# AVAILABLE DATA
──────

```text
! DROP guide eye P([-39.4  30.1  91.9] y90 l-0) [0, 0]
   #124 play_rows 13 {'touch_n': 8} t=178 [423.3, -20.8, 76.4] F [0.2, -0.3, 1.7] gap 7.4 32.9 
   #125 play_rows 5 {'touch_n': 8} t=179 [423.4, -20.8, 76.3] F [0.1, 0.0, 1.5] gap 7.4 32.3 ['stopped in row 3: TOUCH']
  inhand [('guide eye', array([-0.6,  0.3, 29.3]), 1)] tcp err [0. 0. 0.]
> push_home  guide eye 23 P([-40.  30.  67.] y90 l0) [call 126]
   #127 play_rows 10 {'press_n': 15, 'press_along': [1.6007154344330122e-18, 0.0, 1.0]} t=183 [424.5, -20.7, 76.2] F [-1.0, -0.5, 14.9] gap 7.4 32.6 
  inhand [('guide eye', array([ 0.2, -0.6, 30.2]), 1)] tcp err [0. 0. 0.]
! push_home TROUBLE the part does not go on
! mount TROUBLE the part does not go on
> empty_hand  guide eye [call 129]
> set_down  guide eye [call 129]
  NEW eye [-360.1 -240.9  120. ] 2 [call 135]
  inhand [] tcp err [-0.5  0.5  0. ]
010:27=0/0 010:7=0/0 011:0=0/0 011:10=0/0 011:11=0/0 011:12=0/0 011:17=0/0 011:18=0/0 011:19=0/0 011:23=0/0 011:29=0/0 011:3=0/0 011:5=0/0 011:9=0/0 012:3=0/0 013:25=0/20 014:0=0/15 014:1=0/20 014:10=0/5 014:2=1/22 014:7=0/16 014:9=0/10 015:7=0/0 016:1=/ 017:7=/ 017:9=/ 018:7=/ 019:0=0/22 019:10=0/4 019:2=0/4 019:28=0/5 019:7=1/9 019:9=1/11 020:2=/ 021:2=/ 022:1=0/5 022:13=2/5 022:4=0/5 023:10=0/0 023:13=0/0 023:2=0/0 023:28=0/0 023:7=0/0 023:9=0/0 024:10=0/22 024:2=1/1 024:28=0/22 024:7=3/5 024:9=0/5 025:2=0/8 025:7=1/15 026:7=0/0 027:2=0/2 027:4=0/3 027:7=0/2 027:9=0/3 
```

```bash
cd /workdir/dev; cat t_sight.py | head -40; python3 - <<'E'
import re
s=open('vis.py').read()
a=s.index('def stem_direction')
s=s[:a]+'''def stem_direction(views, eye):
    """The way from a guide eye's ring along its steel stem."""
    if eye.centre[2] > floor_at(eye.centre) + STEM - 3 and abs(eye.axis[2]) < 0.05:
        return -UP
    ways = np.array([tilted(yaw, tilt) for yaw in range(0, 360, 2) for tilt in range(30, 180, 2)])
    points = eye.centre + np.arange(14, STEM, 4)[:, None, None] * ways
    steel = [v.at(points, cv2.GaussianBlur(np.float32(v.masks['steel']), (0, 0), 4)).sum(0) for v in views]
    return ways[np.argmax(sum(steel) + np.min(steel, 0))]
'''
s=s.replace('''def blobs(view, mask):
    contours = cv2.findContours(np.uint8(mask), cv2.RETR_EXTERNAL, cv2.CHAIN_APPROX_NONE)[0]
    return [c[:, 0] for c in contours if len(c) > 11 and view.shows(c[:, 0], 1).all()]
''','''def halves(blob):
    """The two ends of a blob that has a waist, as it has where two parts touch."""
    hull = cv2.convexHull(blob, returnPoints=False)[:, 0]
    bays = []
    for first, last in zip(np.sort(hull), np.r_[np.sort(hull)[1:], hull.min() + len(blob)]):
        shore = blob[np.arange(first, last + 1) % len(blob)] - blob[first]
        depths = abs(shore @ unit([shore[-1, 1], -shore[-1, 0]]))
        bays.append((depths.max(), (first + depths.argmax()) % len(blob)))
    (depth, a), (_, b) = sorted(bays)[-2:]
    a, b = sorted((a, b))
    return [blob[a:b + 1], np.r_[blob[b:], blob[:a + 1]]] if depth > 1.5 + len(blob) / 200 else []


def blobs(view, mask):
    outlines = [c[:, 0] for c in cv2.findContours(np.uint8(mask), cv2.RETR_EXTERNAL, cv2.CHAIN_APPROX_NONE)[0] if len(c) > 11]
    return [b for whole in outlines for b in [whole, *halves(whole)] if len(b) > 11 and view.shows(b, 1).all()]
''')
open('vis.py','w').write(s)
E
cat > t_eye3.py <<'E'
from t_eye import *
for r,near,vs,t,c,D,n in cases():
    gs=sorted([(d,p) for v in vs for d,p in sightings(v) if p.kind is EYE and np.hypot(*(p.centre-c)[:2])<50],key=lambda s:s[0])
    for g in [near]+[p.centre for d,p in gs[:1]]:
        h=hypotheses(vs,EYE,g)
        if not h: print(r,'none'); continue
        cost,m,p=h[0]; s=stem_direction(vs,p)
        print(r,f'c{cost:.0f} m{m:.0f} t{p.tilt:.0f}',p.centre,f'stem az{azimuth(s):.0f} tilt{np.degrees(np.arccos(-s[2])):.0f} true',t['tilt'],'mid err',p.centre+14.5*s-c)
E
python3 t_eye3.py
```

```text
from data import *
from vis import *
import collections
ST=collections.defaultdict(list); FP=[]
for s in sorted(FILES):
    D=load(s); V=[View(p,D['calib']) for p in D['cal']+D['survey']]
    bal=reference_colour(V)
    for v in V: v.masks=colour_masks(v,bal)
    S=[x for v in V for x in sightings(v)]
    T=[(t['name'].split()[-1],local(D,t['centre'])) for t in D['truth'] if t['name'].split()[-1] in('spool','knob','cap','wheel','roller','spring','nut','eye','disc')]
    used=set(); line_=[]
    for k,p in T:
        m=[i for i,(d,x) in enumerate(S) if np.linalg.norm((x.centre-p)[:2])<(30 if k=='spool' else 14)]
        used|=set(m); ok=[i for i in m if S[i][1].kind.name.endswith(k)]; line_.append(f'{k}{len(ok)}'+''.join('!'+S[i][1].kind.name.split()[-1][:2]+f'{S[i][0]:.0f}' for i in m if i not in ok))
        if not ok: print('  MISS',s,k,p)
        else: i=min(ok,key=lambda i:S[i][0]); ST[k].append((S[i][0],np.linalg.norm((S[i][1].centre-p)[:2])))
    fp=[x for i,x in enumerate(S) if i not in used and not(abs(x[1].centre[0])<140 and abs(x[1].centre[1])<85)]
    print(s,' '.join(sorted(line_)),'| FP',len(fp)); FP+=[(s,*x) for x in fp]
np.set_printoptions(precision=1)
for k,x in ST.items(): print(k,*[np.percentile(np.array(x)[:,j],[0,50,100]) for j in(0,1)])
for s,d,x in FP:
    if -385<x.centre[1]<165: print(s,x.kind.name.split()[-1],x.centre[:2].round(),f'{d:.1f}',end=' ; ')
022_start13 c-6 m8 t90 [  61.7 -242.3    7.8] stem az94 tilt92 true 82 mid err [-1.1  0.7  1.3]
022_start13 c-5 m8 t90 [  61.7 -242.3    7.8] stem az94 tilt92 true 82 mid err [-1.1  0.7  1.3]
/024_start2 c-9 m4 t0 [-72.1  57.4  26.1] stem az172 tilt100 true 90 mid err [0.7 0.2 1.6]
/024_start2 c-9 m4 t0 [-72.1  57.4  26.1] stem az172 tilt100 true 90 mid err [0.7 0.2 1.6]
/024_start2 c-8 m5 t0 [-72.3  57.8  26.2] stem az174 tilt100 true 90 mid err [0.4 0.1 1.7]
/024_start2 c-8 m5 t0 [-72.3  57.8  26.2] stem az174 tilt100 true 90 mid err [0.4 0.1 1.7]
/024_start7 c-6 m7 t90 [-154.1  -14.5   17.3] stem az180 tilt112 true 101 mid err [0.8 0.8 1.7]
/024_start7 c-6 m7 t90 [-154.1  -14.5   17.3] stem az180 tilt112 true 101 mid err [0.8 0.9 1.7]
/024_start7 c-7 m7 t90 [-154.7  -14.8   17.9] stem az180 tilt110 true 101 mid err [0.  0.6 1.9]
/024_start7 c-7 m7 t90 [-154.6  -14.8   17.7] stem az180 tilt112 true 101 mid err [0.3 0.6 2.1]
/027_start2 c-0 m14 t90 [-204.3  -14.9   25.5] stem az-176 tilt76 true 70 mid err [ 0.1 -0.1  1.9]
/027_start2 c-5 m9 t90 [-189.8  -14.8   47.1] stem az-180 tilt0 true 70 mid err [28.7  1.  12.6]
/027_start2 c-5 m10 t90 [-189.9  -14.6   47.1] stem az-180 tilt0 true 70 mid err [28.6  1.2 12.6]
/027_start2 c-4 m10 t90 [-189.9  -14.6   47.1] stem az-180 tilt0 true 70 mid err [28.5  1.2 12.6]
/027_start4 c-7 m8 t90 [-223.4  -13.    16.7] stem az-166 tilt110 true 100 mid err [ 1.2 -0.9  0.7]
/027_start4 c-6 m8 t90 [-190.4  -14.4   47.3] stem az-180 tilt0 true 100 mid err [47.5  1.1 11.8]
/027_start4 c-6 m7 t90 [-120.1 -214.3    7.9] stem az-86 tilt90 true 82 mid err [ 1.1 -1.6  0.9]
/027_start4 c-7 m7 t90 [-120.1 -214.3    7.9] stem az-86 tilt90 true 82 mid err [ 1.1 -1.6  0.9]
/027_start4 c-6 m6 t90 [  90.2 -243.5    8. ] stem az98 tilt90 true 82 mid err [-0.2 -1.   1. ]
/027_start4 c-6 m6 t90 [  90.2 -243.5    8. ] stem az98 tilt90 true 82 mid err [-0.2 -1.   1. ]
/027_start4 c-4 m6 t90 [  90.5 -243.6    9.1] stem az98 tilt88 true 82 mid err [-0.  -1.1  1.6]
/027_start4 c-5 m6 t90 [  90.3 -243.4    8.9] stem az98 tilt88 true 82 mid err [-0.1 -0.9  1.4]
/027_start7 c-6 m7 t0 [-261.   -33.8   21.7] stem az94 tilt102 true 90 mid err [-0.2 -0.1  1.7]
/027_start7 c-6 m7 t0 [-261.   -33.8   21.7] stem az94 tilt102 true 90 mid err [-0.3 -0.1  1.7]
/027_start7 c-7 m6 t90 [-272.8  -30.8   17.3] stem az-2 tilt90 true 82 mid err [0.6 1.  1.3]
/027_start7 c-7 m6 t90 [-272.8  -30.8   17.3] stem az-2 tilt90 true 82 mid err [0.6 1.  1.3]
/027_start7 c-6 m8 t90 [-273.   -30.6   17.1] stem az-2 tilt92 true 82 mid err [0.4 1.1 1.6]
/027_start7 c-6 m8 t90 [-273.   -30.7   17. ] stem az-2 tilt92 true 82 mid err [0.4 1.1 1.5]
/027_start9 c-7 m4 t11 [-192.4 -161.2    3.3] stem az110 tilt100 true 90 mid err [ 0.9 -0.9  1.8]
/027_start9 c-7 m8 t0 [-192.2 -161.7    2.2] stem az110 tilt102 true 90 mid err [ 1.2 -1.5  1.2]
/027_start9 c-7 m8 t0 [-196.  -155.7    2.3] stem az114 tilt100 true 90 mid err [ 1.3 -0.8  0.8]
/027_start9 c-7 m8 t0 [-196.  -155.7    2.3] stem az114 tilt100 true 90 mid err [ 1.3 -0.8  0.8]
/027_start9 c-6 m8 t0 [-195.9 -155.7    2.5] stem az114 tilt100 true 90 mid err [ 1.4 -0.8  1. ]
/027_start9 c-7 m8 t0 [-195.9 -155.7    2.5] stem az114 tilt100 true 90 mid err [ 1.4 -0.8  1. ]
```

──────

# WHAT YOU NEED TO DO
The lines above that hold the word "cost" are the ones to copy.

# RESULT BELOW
        cost,m,p=h[0]; s=stem_direction(vs,p)
        print(r,f'c{cost:.0f} m{m:.0f} t{p.tilt:.0f}',p.centre,f'stem az{azimuth(s):.0f} tilt{np.degrees(np.arccos(-s[2])):.0f} true',t['tilt'],'mid err',p.centre+14.5*s-c)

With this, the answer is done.